En 1962, Pierre Sadek expose à la Faculté de génie de l’Université américaine une série de portraits de nos grands politiciens.
En 1965, il expose à Tripoli des dessins symboliques qui représentent la vie socio-politique libanaise.
En 1966, il présente à Zahlé, sa ville natale, des personnages et des motifs socio-politiques et religieux inspirés par un idéal humanitaire.
En 1968, c’est au Saint-Georges qu’on peut admirer de nouveaux dessins et des caricatures portant sur la vie sociale et politique de notre pays. Grâce à son intuition créatrice et à son pinceau, il a exposé des tableaux extrêmement personnels. Il était plus réaliste en faites qu’en intentions.
Dans le catalogue de son exposition, il confie notamment :
«Je désire ardemment parvenir, à travers mes caricatures, à une liberté créatrice et j’invite mon public à pardonner ce qu’il y a en moi de moins créateur».
Invité par le ministère de l’information du Koweït, il y expose une trentaine de toiles portant sur la guerre et la paix. En 1967, il expose à Djeddah, en Arabie Saoudite, à la suite de l’invitation du président de la municipalité de cette ville, une nouvelle série de tableaux et de caricatures portant sur l’historique de «Djeddah»» au XIXème siècle et sur la guerre libano-palestinienne.
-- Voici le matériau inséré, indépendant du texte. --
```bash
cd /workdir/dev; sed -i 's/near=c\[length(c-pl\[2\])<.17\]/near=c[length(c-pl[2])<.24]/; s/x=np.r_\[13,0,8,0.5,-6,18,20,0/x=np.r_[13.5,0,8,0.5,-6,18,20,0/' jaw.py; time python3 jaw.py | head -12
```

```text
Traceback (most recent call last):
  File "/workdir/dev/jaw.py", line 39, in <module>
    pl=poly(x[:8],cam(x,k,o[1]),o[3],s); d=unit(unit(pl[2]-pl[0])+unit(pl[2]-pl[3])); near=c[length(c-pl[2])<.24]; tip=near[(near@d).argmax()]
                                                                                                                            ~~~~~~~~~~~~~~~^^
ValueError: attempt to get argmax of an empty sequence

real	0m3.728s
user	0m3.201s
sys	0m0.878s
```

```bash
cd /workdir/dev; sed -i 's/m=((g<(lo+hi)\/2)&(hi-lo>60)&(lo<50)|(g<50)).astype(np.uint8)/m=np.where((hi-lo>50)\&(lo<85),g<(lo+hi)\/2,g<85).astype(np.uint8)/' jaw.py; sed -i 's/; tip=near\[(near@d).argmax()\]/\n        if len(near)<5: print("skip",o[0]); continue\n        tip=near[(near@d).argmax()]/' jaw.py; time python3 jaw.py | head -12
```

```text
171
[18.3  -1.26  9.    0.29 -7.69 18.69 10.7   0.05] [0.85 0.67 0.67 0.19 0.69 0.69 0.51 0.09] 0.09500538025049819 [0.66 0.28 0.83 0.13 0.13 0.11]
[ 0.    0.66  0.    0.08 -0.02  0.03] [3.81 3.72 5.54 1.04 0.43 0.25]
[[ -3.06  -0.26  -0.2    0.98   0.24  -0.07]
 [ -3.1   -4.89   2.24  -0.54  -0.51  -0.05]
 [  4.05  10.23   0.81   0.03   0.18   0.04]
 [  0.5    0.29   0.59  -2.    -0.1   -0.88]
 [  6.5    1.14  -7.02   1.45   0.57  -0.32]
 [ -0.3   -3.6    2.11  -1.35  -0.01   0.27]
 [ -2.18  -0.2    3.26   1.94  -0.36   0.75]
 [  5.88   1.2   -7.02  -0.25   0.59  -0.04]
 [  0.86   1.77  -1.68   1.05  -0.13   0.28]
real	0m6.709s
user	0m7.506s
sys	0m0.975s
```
Enfin, Pierre Sadek publie en 1964 un ouvrage intitulé: «Les caricatures de Pierre Sadek ».
En 1962, un second ouvrage intitulé: «Pierre Sadek se moque des politiciens libanais».
En 1977, «Nous sommes tous contre le Liban».

Conclusion

Avec cette originalité et cette curieuse intuition créatrice de la caricature libanaise contemporaine, Pierre Sadek marque une date dans l’histoire de la peinture et du dessin humoristique au Proche-Orient. Ses dessins sont extrêmement appréciés et recherchés par le grand public libanais et étranger. La guerre libano-palestinienne, le problème des réfugiés, la crise socio-politique libanaise, le jeu de nos hommes politiques et leurs intrigues, nos présidents et nos ministres les chefs religieux et les leaders politiques, tous occupent une place importante dans les expositions et les caricatures de Pierre Sadek. Les horreurs de la guerre sont étalées d’une façon réaliste.

Pierre Sadek qui peint pour lui et pour la masse s’est plongé dans la caricature comme aucun artiste de notre pays ne l’avait fait. Son passage de la caricature au surréalisme, du voyage à la stabilité, du social à la politique, prouve que sa renommée est amplement méritée.